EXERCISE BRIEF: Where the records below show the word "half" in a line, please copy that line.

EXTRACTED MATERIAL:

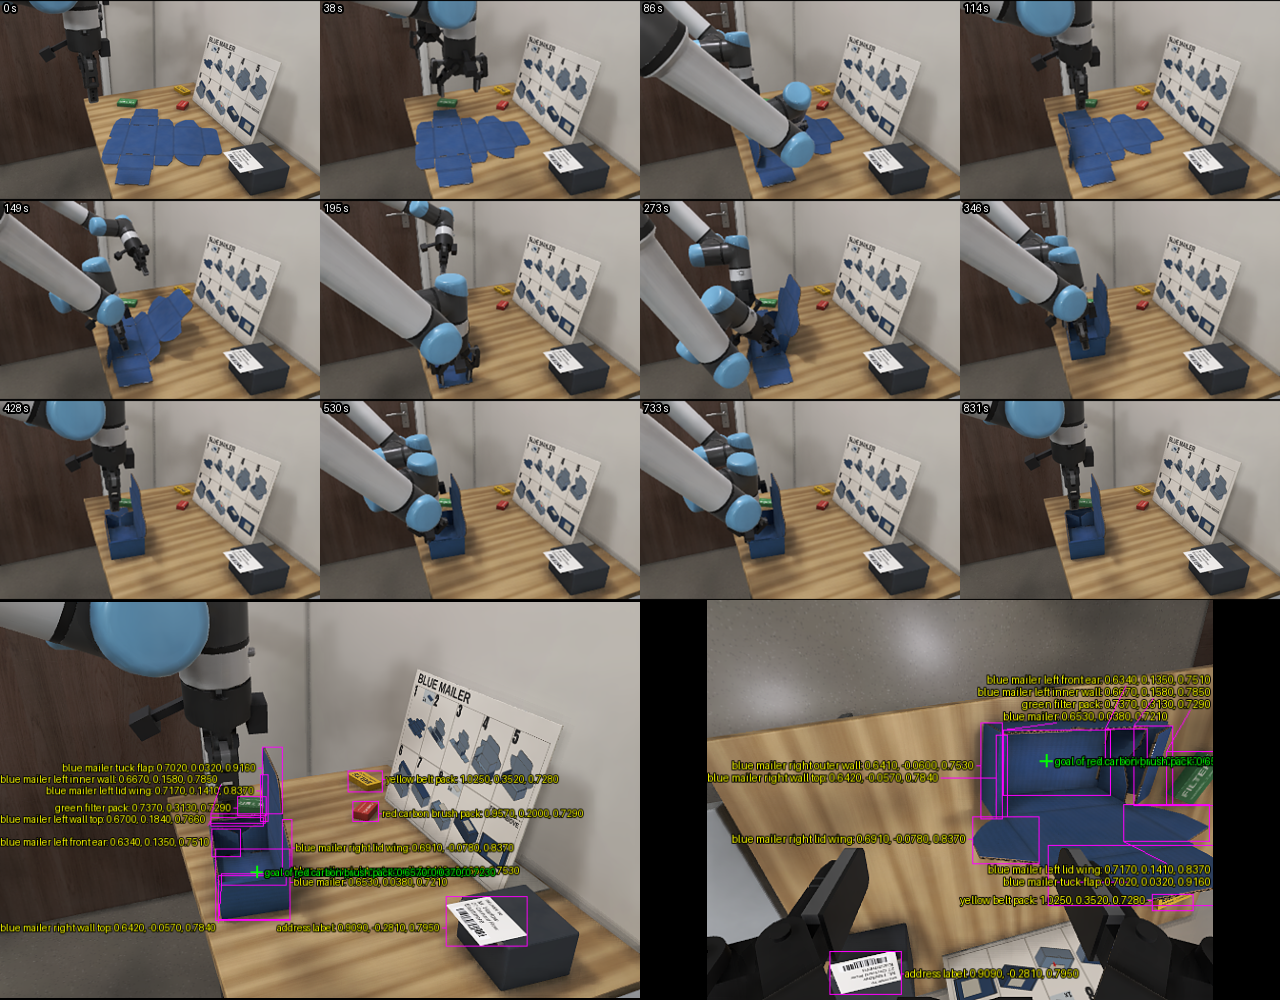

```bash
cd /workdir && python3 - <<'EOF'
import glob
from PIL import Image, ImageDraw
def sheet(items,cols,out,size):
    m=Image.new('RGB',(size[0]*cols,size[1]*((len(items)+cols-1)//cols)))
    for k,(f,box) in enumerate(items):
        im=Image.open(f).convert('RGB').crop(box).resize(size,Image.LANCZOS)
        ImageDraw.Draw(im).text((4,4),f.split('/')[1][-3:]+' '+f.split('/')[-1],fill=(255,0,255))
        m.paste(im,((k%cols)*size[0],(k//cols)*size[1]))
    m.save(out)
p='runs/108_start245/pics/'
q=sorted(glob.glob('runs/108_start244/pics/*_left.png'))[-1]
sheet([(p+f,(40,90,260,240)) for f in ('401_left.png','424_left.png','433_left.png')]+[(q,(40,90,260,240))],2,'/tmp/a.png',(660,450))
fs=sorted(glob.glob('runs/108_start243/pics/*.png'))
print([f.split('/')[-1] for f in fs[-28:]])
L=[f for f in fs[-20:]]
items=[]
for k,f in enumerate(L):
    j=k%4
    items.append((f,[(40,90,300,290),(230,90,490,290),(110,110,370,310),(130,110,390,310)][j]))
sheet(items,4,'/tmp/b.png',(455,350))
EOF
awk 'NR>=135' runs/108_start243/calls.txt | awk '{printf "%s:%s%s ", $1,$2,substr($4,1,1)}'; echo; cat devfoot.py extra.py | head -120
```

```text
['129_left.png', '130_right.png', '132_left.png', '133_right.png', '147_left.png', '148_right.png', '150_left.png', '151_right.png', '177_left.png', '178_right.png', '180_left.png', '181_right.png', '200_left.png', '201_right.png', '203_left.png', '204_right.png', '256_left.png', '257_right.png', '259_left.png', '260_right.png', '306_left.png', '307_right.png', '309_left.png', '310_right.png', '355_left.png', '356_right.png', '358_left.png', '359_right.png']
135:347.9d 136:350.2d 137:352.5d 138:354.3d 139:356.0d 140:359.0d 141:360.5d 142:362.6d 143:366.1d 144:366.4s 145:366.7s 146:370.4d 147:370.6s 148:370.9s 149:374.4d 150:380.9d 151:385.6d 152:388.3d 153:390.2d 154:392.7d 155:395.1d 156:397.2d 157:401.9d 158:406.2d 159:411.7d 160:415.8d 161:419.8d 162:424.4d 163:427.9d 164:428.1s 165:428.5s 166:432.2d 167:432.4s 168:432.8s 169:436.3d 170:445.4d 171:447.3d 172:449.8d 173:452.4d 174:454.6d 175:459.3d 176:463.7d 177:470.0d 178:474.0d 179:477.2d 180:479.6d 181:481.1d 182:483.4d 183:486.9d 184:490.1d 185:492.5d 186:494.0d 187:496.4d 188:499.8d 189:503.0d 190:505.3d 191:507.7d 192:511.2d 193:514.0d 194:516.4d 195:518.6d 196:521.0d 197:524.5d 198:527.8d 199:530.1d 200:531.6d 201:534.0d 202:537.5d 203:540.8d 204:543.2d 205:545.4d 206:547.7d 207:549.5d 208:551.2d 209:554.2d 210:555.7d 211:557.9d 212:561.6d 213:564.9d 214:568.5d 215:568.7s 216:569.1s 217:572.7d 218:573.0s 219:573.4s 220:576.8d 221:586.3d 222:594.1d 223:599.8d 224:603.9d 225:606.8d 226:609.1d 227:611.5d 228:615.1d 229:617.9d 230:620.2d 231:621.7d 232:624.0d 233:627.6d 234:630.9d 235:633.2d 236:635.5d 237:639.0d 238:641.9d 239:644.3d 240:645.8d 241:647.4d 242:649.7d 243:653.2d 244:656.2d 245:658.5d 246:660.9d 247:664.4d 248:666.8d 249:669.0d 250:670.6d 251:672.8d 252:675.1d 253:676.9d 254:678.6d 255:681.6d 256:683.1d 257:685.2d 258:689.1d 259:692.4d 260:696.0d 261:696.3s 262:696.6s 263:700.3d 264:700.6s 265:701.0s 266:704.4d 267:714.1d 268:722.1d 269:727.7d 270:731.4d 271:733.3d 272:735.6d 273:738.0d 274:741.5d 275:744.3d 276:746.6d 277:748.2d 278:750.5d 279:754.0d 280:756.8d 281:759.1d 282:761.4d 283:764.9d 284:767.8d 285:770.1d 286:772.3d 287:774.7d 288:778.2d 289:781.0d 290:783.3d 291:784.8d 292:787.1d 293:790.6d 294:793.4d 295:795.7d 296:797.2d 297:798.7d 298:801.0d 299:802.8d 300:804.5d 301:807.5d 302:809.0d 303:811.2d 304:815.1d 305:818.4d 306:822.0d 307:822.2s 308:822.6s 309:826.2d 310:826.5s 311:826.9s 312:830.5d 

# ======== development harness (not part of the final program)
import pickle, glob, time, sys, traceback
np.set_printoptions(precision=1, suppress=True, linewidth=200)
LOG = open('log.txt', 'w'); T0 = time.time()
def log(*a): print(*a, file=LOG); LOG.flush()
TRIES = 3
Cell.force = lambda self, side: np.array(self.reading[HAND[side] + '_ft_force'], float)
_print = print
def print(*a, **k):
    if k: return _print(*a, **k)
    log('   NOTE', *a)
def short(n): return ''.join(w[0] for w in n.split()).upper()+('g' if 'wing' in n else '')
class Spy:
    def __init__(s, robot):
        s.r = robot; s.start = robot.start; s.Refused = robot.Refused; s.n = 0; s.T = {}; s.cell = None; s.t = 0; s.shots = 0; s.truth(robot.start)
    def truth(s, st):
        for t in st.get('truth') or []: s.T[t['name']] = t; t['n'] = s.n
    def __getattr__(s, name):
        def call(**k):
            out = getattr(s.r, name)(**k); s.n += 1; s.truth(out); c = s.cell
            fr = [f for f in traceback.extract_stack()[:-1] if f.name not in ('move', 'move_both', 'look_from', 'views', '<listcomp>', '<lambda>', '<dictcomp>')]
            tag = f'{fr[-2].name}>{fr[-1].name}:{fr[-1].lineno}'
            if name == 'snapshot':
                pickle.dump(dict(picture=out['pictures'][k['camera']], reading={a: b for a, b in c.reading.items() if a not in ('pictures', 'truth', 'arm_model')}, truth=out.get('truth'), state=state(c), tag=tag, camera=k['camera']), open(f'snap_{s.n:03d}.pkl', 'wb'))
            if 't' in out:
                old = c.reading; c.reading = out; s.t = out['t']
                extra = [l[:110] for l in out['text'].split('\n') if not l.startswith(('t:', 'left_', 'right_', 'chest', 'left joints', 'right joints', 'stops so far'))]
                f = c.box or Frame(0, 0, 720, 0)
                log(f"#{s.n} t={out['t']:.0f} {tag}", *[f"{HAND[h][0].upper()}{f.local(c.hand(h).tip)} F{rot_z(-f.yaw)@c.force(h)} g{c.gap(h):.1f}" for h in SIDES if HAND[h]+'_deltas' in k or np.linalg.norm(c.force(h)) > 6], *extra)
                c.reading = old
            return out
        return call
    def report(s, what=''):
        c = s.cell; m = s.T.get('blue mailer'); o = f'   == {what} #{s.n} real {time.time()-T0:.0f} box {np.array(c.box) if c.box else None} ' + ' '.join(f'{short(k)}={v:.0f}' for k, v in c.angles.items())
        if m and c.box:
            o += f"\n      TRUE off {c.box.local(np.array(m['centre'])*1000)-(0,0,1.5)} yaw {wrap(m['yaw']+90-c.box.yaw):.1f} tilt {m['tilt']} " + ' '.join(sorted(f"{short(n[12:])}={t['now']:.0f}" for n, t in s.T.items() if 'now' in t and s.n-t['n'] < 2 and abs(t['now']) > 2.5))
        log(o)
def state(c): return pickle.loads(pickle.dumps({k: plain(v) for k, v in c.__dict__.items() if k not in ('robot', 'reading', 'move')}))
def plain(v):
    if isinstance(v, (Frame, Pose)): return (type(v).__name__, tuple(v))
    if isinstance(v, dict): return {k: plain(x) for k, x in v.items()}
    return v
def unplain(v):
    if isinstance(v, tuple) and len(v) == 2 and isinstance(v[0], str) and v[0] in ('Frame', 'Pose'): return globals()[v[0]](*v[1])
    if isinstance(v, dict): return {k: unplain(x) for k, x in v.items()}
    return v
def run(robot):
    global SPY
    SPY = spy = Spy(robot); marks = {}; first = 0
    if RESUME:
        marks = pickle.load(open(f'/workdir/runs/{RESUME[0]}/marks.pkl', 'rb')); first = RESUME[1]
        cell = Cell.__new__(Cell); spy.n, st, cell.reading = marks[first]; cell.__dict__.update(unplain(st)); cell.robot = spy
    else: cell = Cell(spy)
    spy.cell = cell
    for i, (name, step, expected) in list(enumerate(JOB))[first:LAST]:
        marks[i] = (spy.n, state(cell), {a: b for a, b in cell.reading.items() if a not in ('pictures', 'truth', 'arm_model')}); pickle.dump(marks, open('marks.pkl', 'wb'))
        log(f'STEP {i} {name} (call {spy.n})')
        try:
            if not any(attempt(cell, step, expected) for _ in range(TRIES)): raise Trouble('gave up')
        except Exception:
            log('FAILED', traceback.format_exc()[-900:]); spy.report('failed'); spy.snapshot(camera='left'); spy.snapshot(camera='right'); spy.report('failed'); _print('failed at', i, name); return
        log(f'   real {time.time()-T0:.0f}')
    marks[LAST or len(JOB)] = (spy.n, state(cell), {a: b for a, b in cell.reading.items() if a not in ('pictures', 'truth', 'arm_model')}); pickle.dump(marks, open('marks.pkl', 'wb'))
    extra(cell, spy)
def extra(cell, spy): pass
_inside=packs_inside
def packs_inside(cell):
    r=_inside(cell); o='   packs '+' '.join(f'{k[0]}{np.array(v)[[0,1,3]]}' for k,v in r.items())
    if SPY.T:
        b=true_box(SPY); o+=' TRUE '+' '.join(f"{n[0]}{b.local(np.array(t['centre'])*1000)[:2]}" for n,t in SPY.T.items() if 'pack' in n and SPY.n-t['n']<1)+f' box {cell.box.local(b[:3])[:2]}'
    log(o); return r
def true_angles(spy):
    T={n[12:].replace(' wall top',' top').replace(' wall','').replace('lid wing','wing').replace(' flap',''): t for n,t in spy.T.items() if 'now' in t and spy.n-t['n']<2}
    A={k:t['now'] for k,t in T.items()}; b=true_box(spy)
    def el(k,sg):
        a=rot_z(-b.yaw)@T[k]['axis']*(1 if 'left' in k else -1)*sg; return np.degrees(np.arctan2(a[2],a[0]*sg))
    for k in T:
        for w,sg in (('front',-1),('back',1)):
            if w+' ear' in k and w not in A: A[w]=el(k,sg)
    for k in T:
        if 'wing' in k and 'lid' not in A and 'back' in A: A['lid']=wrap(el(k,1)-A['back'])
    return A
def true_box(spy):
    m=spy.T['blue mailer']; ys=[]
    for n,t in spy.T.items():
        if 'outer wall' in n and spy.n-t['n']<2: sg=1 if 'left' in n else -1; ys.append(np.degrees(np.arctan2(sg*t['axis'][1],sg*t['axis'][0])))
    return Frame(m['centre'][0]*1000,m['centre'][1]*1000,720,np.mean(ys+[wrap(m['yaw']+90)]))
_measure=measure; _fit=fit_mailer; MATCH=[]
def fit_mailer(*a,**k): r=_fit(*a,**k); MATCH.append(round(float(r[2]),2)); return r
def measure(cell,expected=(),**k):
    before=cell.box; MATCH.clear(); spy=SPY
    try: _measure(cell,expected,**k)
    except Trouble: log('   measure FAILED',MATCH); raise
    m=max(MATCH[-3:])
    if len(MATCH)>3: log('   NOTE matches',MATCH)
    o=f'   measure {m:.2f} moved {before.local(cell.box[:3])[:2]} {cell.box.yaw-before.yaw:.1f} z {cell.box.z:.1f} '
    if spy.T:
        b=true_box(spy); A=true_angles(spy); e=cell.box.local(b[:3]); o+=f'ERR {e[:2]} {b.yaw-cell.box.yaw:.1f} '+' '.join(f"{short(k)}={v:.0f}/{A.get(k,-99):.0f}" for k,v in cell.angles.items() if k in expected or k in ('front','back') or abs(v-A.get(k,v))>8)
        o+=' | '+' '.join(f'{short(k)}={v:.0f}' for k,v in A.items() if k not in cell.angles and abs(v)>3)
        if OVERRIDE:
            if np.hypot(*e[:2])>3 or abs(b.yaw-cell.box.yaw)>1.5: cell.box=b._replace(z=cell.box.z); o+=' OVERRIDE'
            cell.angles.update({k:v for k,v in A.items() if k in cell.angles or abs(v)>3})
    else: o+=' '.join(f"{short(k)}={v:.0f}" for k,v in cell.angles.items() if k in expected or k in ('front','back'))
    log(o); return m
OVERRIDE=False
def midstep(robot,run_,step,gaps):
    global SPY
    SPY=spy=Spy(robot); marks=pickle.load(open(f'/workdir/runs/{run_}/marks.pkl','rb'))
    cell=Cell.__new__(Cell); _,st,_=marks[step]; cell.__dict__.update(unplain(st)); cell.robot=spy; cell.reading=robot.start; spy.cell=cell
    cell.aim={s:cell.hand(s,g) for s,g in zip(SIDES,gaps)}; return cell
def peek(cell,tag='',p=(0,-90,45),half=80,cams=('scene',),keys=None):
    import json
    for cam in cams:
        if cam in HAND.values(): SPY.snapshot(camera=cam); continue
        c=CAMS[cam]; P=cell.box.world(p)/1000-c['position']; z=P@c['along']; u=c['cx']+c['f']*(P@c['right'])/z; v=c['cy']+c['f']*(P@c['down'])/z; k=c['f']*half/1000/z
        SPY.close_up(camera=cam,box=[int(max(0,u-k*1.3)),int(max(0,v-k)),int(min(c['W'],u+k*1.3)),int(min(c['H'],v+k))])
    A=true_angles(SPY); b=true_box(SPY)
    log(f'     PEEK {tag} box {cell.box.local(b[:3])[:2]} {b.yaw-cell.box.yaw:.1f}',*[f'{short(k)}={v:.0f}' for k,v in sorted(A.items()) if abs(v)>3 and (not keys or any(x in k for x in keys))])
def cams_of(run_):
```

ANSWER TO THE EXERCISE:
def peek(cell,tag='',p=(0,-90,45),half=80,cams=('scene',),keys=None):
        c=CAMS[cam]; P=cell.box.world(p)/1000-c['position']; z=P@c['along']; u=c['cx']+c['f']*(P@c['right'])/z; v=c['cy']+c['f']*(P@c['down'])/z; k=c['f']*half/1000/z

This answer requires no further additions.